The agent later accuses Khadr of using his injuries and emotional state to avoid the interrogation.
"No, you don't care about me," Khadr says.
Khadr also tells his interrogator that he was tortured while at the U.S. military detention center at the Bagram air base in Afghanistan, where he was first detained after his arrest in 2002.
Later on in the tape, a distraught Khadr is seen rocking, his face in his hands.
On the final day, the agent tells Khadr that he was "very disappointed" in Khadr's behavior, and tries to impress upon him that he should cooperate.
Khadr says he wants to go back to Canada.
"There's not anything I can do about that," the agent says.

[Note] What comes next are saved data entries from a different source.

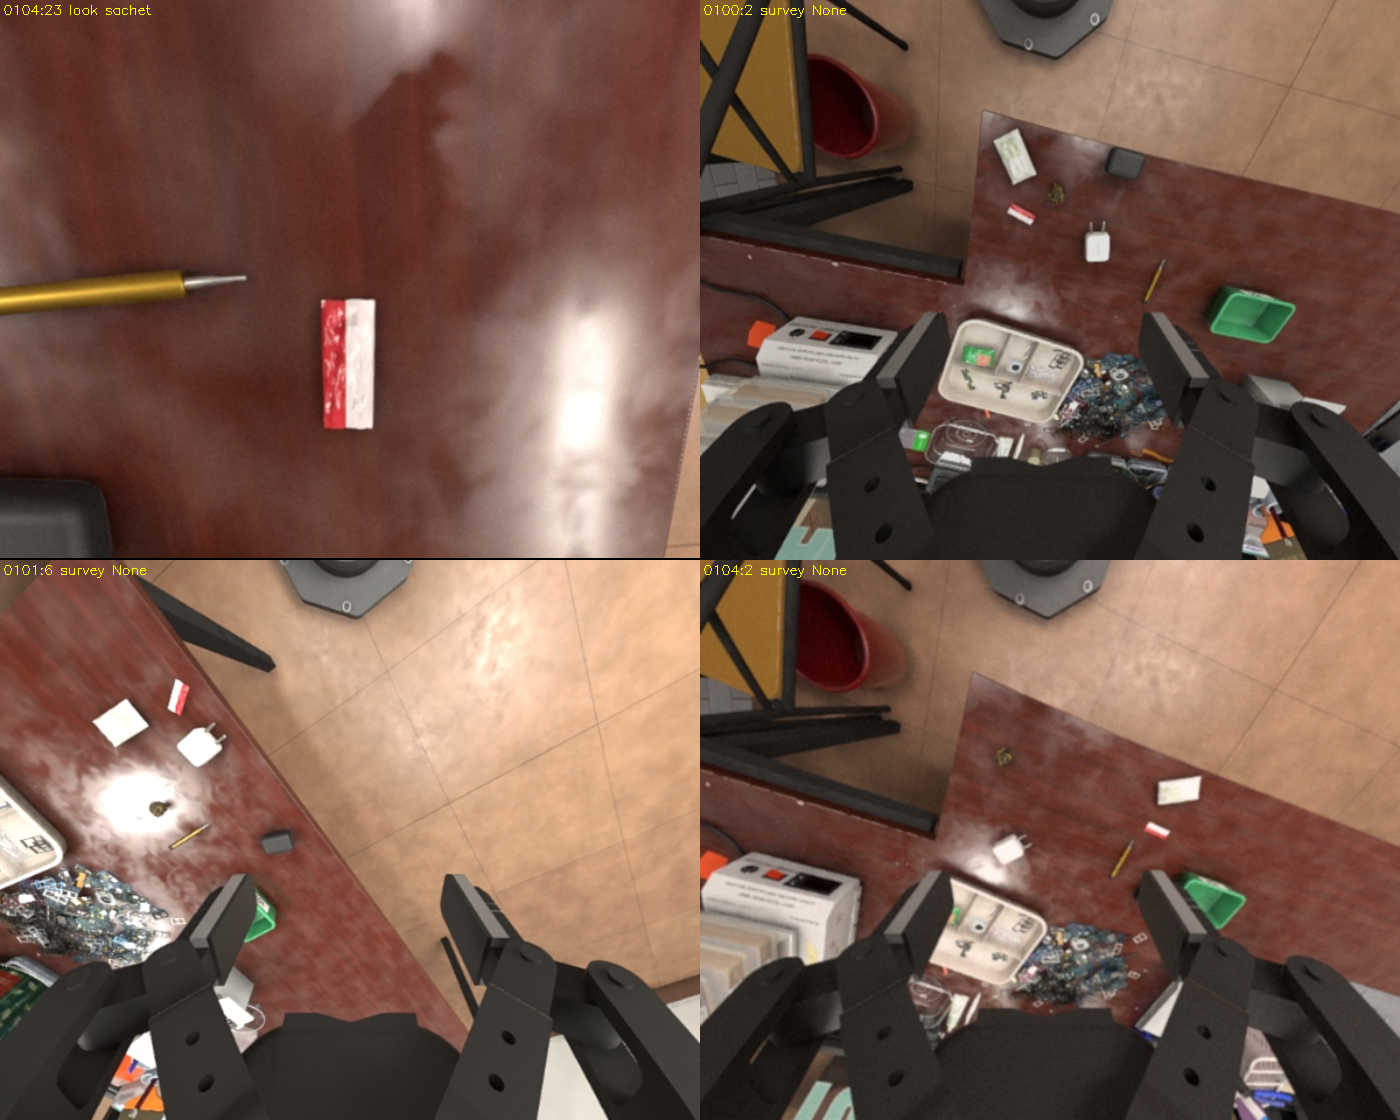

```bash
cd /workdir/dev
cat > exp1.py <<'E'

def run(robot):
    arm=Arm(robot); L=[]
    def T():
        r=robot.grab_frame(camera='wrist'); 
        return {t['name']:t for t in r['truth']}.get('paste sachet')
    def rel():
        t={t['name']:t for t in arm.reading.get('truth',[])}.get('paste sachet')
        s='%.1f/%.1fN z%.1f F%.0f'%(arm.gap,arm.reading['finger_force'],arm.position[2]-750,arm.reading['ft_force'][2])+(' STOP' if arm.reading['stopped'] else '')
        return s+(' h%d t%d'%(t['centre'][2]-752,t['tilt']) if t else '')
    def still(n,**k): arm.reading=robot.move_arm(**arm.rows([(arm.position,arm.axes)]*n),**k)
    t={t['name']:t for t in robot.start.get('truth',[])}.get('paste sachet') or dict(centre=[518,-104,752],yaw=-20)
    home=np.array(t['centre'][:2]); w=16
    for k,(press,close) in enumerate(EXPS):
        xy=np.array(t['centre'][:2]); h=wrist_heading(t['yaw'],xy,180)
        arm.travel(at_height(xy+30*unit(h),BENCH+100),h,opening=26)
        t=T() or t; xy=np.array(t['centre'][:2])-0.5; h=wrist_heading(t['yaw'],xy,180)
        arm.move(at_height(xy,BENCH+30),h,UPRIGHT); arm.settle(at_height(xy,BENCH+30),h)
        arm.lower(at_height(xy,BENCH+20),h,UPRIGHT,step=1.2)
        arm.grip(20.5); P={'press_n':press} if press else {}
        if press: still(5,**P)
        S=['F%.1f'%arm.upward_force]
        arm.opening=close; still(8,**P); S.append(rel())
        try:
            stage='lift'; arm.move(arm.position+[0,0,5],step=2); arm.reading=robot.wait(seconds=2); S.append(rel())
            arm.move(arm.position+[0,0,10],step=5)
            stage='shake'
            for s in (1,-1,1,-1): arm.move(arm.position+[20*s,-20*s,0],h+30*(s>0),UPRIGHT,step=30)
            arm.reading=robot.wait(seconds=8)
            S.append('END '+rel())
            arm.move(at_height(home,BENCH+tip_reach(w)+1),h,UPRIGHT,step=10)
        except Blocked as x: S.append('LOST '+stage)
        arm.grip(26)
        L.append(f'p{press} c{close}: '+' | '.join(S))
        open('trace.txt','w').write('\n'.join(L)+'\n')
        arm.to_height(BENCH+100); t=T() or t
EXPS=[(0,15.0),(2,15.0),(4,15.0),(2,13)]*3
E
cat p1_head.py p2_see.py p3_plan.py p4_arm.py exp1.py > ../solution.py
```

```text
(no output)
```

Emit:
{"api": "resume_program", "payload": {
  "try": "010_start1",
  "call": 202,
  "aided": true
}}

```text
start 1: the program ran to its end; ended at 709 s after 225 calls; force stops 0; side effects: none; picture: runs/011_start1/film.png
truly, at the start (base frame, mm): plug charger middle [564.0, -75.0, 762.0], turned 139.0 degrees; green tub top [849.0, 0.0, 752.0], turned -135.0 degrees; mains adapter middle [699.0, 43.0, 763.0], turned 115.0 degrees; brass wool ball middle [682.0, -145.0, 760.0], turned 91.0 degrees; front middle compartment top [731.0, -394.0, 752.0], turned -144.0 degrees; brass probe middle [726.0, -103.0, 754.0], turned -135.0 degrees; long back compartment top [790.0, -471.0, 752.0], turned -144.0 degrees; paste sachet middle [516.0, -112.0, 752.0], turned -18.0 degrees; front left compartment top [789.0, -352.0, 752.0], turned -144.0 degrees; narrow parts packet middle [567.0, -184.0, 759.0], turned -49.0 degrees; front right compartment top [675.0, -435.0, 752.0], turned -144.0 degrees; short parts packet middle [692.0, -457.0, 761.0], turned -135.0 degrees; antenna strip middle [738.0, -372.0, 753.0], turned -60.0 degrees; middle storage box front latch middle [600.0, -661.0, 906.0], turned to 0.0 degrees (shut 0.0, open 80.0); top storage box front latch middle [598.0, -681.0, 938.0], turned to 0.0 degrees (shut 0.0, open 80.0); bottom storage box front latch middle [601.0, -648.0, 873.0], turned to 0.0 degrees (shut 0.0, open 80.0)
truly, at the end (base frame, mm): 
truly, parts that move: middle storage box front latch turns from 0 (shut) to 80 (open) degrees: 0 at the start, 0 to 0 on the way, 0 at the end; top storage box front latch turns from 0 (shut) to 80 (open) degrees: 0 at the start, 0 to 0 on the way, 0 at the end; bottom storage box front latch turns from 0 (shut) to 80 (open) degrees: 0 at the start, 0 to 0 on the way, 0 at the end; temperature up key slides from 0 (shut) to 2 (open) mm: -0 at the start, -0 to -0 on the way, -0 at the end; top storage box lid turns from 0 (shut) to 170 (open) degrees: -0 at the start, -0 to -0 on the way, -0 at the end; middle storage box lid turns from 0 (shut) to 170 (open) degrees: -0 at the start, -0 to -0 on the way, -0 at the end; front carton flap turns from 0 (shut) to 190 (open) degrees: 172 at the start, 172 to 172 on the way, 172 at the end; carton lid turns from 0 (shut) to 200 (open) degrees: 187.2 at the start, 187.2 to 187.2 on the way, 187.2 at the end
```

Navy Lt. Cmdr. William Kuebler, Khadr's U.S. military lawyer, said the video shows "a frightened boy" who should be permitted to return to Canada. He said Khadr is cooperative at the beginning of the four-day stretch of interviews, because "he believed that if he was cooperative and told them what he thought they wanted to hear that they would take him home."
"So between Day One and Day Two he figures out that that is not going to happen and so you see a very emotional reaction on Day Two when this very scared 16-year-old boy finally figures out that the Canadians aren't going to do anything for him and are going to leave him there. He is devastated," Kuebler said.